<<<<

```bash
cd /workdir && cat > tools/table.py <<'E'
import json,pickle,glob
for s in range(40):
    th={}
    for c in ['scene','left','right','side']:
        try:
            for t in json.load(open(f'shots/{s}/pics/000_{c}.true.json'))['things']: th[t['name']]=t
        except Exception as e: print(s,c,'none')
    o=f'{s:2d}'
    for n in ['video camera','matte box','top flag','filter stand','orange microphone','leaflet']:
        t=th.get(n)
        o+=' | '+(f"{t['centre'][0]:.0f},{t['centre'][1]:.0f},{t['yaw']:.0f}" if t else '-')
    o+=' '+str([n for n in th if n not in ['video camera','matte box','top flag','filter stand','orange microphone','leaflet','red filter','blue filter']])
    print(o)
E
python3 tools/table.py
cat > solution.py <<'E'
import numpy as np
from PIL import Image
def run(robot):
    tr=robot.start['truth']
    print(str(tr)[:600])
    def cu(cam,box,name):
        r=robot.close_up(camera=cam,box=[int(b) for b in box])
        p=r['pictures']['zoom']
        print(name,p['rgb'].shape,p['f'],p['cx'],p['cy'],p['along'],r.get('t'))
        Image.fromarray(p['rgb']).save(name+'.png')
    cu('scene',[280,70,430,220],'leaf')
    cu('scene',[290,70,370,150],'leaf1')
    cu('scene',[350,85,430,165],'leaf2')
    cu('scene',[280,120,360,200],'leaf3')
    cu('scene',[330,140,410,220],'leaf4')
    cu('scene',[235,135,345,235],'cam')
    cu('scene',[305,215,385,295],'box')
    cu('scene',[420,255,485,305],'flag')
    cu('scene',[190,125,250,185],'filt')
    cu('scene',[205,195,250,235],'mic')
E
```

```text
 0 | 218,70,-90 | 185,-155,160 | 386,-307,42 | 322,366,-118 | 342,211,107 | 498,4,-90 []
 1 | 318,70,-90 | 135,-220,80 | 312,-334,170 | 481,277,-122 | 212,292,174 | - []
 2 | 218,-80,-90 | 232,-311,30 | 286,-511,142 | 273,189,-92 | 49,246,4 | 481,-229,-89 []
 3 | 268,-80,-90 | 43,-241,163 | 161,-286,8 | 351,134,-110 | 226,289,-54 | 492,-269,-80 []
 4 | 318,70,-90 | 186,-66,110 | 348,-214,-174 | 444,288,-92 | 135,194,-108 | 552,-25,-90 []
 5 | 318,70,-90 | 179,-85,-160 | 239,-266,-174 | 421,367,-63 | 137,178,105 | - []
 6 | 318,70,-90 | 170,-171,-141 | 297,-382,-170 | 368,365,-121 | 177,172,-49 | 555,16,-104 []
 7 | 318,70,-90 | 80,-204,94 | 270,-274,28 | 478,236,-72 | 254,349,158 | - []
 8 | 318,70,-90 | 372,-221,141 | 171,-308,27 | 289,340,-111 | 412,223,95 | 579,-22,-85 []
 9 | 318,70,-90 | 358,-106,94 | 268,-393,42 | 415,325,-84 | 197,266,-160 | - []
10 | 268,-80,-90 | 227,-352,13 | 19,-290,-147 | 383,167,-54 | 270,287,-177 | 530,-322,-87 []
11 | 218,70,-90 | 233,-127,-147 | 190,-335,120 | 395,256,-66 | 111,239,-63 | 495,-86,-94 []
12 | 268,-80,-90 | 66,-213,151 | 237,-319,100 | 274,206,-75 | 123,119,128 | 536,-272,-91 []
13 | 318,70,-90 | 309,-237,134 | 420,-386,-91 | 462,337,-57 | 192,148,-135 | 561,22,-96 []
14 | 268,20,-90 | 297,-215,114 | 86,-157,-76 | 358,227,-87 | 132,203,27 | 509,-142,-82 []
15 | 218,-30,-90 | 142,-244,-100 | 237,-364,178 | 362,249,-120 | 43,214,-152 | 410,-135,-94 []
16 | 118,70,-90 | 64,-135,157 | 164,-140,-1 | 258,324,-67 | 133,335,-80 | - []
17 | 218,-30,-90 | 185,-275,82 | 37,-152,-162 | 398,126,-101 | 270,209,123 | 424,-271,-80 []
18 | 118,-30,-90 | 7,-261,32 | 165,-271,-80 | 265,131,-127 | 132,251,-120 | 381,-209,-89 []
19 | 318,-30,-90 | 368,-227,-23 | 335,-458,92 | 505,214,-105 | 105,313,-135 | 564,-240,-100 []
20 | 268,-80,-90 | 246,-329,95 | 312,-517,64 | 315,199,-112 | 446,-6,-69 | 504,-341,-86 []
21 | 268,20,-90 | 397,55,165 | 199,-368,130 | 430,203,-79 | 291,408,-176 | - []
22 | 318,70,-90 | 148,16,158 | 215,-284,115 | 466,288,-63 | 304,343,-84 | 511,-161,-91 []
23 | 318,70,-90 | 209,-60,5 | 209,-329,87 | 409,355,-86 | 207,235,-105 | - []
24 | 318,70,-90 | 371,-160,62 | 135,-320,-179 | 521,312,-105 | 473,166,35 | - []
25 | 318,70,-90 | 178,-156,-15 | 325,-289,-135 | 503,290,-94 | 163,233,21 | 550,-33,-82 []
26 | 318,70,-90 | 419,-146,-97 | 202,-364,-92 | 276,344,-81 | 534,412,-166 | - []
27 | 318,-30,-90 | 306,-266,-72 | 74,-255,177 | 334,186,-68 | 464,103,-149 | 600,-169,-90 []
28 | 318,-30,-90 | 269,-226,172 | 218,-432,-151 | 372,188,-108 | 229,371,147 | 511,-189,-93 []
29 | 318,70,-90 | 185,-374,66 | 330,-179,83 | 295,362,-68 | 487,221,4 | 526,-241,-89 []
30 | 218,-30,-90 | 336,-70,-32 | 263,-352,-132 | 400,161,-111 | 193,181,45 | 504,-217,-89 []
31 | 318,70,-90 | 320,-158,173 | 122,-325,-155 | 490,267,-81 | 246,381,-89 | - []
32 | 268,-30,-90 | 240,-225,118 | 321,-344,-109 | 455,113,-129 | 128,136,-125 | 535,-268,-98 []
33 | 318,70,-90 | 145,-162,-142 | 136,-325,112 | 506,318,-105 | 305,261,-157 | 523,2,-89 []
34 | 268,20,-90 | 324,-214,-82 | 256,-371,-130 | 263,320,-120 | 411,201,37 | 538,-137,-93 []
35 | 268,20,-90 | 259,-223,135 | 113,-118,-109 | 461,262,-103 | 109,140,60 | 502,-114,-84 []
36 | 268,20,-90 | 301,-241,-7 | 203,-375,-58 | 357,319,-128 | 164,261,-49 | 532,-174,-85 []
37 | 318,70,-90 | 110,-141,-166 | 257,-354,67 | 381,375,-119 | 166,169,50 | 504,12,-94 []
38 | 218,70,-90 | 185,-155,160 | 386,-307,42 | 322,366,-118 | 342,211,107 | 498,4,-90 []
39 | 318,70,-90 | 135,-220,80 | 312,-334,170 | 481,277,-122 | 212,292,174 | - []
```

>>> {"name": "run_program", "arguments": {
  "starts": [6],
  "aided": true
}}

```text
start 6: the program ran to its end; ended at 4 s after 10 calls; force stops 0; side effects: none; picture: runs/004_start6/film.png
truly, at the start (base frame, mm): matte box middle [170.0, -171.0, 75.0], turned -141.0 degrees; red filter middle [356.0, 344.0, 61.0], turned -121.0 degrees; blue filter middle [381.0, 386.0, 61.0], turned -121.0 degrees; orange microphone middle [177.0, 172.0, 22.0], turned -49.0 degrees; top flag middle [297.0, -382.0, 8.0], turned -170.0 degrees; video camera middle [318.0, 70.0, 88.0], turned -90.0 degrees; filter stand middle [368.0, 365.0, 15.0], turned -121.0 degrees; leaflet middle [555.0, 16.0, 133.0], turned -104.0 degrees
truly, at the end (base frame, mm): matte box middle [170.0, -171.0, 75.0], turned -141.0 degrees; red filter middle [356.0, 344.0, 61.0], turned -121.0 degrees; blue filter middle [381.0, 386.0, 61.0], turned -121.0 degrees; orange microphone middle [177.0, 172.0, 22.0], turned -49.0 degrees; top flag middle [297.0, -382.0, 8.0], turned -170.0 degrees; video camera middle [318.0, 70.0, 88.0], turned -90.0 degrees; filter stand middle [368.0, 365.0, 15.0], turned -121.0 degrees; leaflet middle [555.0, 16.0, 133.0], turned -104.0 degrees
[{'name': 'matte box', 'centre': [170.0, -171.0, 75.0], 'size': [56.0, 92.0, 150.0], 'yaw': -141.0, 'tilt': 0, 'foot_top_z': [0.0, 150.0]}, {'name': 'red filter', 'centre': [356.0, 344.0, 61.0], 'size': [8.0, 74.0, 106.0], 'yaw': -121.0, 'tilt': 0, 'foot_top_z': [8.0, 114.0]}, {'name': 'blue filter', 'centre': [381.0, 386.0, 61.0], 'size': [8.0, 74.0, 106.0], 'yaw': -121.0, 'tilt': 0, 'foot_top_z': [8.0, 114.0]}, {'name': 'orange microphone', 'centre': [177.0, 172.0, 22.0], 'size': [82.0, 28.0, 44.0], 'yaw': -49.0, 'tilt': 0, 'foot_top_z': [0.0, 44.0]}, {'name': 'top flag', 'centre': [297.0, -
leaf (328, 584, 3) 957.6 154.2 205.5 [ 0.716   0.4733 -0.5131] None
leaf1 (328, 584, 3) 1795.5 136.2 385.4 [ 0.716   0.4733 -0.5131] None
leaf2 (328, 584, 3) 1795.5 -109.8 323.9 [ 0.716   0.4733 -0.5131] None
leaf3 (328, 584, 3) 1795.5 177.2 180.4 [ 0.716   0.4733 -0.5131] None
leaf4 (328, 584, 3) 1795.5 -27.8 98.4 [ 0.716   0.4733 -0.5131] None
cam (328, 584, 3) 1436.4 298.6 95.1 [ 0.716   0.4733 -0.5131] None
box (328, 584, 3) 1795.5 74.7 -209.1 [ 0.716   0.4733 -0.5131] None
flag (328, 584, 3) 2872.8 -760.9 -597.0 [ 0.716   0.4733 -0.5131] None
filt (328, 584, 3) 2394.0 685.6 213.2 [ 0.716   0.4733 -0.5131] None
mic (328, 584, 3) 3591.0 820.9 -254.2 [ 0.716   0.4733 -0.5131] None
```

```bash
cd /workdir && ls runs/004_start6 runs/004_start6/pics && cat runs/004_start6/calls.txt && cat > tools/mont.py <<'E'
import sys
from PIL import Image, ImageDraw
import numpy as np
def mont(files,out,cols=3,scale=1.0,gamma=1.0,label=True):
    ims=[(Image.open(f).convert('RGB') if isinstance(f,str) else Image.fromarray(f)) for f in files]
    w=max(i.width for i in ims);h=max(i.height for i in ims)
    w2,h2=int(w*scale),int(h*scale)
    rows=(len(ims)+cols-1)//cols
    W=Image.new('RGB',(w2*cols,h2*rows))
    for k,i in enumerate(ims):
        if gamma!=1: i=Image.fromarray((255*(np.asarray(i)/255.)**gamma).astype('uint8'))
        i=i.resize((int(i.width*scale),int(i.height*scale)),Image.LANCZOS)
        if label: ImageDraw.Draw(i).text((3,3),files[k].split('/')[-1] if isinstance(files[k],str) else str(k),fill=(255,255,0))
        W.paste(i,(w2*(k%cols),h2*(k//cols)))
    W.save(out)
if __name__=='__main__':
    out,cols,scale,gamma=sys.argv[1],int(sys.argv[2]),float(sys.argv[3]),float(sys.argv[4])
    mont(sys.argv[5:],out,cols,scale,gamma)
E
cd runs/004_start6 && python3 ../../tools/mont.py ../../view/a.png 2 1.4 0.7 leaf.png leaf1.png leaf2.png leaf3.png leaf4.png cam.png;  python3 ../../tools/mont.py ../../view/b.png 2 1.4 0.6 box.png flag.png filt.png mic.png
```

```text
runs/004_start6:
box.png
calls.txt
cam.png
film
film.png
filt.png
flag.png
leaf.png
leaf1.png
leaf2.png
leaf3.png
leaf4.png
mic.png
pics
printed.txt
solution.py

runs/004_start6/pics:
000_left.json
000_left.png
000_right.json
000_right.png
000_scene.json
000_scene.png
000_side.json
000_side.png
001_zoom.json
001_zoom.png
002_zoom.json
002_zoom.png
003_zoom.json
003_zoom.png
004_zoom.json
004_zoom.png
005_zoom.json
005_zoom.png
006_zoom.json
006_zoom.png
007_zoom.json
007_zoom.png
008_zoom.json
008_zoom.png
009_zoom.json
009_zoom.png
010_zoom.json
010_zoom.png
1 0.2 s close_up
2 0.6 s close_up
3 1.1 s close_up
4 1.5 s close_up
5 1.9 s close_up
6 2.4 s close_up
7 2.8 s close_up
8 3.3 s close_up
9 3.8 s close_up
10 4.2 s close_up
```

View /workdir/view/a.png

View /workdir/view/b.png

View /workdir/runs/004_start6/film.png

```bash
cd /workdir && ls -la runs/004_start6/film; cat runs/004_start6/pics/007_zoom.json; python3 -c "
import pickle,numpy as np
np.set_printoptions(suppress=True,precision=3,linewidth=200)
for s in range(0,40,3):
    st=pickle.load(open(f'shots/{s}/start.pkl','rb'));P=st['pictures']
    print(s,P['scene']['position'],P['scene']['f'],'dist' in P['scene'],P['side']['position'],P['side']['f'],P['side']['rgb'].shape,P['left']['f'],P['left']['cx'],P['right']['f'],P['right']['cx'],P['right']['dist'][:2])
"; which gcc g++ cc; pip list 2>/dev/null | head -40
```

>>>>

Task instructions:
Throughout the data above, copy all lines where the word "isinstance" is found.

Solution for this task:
    ims=[(Image.open(f).convert('RGB') if isinstance(f,str) else Image.fromarray(f)) for f in files]
        if label: ImageDraw.Draw(i).text((3,3),files[k].split('/')[-1] if isinstance(files[k],str) else str(k),fill=(255,255,0))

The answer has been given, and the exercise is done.